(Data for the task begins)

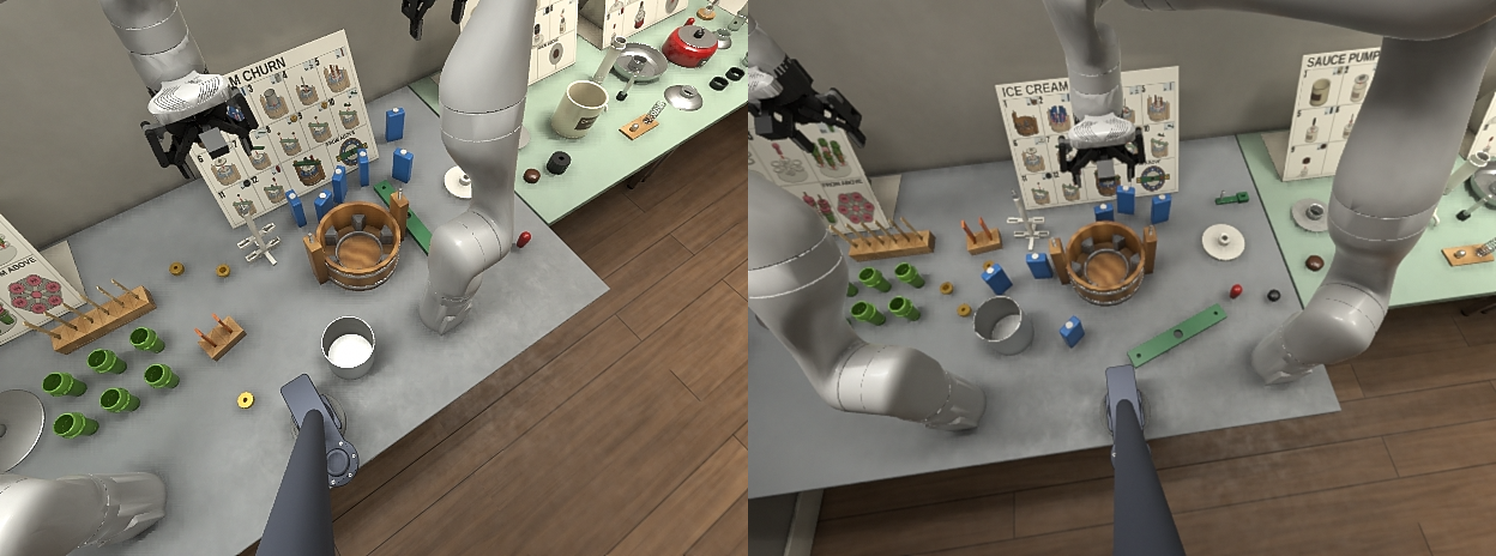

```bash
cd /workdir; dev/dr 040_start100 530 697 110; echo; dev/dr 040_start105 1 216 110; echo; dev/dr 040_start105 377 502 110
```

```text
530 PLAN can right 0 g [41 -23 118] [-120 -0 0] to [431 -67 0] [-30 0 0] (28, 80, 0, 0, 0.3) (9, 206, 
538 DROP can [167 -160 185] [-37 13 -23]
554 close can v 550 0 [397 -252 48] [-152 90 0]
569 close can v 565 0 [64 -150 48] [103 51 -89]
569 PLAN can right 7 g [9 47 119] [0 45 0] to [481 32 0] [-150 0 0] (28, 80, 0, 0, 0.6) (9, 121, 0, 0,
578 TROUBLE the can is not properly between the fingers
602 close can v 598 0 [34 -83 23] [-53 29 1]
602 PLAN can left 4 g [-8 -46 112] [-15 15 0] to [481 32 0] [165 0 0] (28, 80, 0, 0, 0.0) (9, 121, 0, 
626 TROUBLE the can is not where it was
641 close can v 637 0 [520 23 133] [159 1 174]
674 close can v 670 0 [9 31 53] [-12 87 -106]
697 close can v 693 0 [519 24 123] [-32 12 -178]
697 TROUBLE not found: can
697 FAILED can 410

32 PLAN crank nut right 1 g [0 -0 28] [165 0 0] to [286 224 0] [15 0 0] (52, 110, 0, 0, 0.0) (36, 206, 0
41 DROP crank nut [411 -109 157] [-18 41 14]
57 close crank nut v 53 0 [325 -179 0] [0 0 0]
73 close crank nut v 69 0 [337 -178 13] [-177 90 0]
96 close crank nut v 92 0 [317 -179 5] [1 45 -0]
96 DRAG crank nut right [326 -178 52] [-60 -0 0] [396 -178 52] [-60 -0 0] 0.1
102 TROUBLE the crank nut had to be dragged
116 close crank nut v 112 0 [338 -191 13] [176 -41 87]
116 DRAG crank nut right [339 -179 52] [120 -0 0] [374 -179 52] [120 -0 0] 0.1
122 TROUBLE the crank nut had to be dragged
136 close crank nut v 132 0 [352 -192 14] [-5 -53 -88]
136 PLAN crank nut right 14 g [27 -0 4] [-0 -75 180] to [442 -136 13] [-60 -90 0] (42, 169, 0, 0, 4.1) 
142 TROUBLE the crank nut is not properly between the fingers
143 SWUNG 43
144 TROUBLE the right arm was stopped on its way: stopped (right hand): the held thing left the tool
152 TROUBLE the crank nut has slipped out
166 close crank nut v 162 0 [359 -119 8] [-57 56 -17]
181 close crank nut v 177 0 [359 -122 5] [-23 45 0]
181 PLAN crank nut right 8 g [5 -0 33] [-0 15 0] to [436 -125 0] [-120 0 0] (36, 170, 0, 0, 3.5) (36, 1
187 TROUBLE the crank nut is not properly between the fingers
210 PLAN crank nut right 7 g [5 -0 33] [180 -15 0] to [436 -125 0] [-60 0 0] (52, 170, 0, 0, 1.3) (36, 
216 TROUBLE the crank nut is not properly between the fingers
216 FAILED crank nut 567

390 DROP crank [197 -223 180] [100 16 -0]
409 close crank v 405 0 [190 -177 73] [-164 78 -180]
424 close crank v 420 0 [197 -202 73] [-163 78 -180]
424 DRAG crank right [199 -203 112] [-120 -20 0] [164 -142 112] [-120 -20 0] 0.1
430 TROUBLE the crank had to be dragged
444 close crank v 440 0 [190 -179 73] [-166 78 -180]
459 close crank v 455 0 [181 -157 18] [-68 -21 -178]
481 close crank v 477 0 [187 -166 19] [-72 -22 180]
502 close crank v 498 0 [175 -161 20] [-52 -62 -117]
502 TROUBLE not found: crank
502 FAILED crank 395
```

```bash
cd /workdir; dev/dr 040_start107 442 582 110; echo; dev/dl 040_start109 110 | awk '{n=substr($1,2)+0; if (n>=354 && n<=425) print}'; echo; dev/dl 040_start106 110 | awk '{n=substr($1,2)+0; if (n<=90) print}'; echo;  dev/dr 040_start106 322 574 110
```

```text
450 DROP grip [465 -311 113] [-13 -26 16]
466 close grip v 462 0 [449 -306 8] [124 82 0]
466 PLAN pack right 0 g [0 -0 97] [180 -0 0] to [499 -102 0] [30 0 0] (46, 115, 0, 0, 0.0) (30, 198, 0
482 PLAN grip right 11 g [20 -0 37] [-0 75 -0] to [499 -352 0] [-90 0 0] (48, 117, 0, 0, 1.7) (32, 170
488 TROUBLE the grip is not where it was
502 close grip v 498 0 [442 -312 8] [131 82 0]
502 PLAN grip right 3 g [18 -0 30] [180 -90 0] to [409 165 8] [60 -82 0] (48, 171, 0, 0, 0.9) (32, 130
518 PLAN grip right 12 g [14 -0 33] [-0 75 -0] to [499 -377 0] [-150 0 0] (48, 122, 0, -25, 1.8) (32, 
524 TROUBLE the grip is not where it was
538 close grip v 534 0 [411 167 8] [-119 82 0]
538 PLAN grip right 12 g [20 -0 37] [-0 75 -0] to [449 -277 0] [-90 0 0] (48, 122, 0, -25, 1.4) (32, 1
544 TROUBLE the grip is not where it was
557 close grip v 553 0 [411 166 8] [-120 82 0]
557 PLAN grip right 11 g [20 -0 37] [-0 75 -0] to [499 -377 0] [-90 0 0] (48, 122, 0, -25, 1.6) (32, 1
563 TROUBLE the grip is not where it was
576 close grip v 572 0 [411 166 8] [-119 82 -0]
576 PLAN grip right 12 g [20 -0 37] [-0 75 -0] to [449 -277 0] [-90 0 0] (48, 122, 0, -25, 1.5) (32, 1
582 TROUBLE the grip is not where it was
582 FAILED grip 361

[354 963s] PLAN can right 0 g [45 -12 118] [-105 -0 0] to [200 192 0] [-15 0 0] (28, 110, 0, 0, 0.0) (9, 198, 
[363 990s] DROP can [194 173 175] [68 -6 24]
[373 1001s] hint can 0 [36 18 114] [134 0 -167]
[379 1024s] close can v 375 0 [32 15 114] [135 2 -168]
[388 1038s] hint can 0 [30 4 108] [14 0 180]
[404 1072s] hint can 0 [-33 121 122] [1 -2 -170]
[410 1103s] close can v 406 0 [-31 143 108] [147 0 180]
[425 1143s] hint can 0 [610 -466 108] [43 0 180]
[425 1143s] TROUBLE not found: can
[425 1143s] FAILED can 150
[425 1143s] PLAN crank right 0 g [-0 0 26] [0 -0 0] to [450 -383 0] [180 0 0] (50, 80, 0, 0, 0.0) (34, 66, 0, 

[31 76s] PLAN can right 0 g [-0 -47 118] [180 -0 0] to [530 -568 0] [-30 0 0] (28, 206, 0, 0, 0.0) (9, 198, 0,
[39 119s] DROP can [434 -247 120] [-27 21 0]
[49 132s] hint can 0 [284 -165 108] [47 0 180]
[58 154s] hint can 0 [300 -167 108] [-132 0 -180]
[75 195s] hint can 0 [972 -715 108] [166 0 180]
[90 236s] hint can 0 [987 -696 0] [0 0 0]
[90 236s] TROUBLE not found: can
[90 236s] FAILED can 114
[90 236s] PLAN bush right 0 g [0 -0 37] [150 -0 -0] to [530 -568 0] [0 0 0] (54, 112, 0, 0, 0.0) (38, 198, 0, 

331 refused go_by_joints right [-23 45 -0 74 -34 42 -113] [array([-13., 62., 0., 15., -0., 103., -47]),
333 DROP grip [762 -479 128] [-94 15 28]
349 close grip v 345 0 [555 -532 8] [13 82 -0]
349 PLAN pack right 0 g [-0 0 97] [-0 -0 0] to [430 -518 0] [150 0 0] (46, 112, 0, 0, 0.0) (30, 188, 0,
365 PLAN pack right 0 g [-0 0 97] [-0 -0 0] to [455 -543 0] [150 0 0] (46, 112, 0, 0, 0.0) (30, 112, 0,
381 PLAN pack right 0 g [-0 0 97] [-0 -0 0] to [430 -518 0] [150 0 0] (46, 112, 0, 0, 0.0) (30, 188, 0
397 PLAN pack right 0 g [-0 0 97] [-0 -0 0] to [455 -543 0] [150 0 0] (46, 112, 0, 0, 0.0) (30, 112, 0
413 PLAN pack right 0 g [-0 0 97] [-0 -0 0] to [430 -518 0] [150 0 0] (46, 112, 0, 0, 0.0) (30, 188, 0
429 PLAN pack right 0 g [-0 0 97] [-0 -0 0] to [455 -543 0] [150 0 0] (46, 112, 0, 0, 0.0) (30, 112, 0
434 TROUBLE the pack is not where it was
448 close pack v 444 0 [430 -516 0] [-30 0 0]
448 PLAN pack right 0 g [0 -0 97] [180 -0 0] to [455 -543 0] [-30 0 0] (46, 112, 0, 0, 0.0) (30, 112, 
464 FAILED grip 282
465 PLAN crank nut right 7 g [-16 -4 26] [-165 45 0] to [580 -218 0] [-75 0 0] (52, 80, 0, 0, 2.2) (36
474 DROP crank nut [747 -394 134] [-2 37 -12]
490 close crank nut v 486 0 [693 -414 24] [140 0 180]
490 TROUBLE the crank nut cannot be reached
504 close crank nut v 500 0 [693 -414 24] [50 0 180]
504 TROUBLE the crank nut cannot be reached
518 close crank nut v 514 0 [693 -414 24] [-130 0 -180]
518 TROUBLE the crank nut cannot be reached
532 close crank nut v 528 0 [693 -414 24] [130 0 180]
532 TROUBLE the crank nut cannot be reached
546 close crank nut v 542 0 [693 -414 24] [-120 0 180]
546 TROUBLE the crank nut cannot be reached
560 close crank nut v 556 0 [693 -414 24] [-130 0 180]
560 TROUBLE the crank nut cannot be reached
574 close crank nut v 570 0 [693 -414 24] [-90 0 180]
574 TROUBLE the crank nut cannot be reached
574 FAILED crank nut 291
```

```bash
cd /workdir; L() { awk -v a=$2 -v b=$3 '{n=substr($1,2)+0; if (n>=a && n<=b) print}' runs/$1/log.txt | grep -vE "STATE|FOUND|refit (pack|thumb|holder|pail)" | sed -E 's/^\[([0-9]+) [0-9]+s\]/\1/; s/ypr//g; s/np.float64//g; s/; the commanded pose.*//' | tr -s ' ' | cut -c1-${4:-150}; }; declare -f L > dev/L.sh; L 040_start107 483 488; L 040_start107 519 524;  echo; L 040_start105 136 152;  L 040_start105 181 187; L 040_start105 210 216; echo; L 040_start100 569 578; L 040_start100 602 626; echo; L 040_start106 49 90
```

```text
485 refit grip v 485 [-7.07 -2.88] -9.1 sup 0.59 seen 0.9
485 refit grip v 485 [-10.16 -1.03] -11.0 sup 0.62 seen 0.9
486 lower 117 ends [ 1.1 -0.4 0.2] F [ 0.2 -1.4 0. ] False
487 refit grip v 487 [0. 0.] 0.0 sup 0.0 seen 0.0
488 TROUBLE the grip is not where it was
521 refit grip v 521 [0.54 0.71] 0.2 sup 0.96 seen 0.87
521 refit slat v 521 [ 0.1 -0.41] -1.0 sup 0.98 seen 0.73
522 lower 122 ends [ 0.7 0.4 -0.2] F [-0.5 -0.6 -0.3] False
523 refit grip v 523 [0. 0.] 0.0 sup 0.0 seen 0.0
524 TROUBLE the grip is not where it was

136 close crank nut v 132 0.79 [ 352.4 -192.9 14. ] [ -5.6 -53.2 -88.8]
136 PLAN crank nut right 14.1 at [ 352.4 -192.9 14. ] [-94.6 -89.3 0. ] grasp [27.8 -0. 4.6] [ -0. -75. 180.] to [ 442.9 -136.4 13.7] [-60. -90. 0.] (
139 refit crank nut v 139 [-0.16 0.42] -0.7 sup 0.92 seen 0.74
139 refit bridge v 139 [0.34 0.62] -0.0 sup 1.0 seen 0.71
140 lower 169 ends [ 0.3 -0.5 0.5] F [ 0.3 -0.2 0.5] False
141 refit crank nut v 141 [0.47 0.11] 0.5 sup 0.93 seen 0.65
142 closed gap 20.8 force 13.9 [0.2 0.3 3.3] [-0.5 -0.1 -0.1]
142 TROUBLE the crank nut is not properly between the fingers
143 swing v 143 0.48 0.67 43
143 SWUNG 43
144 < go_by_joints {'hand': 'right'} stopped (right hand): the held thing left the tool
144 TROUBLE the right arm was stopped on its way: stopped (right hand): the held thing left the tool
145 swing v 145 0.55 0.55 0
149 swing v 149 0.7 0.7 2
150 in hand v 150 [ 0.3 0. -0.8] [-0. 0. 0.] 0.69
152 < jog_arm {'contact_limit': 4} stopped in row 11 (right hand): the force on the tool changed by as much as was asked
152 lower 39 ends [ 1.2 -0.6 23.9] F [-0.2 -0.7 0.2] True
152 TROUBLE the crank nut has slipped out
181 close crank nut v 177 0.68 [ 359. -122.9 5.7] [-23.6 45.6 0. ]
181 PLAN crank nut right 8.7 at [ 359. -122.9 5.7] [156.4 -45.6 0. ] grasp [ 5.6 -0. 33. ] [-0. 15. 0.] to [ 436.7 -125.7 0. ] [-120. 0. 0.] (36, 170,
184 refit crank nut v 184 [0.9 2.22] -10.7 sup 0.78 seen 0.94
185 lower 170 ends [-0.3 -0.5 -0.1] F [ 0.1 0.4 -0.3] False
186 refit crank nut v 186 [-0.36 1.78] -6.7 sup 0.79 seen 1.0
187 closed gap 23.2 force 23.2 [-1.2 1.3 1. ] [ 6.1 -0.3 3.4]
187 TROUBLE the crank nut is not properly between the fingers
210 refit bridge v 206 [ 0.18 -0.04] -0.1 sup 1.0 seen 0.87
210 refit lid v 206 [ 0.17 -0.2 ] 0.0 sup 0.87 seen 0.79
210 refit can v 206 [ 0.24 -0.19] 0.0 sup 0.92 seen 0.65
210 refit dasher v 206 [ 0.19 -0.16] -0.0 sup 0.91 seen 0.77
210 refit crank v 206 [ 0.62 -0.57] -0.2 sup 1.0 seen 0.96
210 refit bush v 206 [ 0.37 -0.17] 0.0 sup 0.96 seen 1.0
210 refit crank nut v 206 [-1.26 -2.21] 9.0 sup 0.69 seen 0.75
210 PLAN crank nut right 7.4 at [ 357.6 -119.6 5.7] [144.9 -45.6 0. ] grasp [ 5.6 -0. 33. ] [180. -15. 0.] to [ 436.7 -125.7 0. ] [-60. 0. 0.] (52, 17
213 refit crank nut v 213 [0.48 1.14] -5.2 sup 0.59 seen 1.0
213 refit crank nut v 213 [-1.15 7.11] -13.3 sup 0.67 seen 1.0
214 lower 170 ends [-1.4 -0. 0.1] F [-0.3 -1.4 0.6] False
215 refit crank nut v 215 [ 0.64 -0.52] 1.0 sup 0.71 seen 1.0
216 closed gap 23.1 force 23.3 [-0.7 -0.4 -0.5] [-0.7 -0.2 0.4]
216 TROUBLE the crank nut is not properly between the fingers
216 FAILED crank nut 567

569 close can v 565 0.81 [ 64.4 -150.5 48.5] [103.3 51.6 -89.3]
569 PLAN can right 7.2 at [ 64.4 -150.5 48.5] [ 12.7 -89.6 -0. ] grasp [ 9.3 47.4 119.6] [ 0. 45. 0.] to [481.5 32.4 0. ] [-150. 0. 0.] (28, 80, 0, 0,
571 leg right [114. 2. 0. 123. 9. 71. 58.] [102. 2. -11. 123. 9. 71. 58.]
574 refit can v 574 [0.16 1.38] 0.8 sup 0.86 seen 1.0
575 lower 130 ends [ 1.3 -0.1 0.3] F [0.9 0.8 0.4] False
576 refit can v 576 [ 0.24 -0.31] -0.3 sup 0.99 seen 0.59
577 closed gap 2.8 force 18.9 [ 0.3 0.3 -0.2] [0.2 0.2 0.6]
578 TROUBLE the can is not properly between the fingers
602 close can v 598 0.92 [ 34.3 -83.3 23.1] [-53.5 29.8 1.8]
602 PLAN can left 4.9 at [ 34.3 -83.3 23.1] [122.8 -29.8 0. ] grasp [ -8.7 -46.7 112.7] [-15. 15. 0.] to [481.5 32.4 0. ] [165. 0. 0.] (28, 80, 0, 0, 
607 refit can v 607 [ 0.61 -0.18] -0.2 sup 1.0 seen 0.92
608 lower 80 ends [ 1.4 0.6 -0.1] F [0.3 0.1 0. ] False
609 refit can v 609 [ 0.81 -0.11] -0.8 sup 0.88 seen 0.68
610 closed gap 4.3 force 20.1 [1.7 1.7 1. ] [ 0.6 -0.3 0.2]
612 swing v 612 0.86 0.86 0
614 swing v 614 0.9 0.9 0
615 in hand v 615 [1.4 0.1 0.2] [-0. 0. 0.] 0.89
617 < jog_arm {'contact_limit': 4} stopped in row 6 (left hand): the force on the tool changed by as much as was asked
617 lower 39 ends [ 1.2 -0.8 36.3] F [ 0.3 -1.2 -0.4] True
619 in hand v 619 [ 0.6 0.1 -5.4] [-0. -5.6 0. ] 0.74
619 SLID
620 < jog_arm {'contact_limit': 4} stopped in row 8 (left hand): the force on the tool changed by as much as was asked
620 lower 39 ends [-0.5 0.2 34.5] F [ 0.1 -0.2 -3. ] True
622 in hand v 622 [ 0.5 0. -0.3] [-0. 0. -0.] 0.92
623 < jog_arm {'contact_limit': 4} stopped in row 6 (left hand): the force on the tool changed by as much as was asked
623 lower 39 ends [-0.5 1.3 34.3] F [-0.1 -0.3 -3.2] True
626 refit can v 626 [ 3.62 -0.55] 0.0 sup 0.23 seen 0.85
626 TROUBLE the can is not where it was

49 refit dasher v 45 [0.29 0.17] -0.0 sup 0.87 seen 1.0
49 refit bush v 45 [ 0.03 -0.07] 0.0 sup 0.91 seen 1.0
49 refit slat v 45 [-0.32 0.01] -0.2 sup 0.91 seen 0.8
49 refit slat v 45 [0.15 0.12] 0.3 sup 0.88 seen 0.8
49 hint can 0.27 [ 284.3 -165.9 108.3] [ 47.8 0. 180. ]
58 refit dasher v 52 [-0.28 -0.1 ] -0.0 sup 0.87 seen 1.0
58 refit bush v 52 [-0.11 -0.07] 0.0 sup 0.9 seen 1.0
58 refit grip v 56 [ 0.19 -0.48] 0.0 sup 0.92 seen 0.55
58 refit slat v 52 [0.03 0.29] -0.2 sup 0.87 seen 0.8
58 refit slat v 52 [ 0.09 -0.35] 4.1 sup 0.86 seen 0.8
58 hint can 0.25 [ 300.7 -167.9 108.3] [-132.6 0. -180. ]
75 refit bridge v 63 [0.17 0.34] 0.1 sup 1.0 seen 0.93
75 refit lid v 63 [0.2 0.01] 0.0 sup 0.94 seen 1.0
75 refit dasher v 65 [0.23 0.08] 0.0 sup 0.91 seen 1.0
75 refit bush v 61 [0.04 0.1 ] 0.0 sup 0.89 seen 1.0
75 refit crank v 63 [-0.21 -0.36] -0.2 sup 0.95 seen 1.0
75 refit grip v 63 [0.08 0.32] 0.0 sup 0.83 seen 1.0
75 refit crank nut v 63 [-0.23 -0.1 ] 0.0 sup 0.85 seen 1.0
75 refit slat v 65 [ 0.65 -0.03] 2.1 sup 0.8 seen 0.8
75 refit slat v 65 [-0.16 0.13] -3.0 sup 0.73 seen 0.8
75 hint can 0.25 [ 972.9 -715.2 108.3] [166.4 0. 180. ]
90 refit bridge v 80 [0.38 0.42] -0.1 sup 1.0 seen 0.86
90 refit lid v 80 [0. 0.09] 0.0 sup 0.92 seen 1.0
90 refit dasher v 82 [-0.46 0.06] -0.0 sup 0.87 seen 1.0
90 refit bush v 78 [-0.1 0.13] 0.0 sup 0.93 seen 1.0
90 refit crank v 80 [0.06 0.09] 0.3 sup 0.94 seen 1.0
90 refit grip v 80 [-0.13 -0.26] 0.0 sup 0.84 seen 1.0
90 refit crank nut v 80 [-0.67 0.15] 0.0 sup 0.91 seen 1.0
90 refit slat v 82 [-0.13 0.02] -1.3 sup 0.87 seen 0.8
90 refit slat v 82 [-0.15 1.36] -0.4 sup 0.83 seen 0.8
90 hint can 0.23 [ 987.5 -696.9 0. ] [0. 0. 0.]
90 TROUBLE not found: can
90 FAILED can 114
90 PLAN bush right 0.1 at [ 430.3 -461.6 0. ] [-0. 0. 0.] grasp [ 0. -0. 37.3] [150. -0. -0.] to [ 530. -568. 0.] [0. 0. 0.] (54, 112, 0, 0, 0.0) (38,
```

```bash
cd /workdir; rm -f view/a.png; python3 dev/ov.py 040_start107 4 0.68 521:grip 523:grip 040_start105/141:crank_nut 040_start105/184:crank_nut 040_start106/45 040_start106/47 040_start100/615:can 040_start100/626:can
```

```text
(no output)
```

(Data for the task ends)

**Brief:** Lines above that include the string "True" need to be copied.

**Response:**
152 lower 39 ends [ 1.2 -0.6 23.9] F [-0.2 -0.7 0.2] True
617 lower 39 ends [ 1.2 -0.8 36.3] F [ 0.3 -1.2 -0.4] True
620 lower 39 ends [-0.5 0.2 34.5] F [ 0.1 -0.2 -3. ] True
623 lower 39 ends [-0.5 1.3 34.3] F [-0.1 -0.3 -3.2] True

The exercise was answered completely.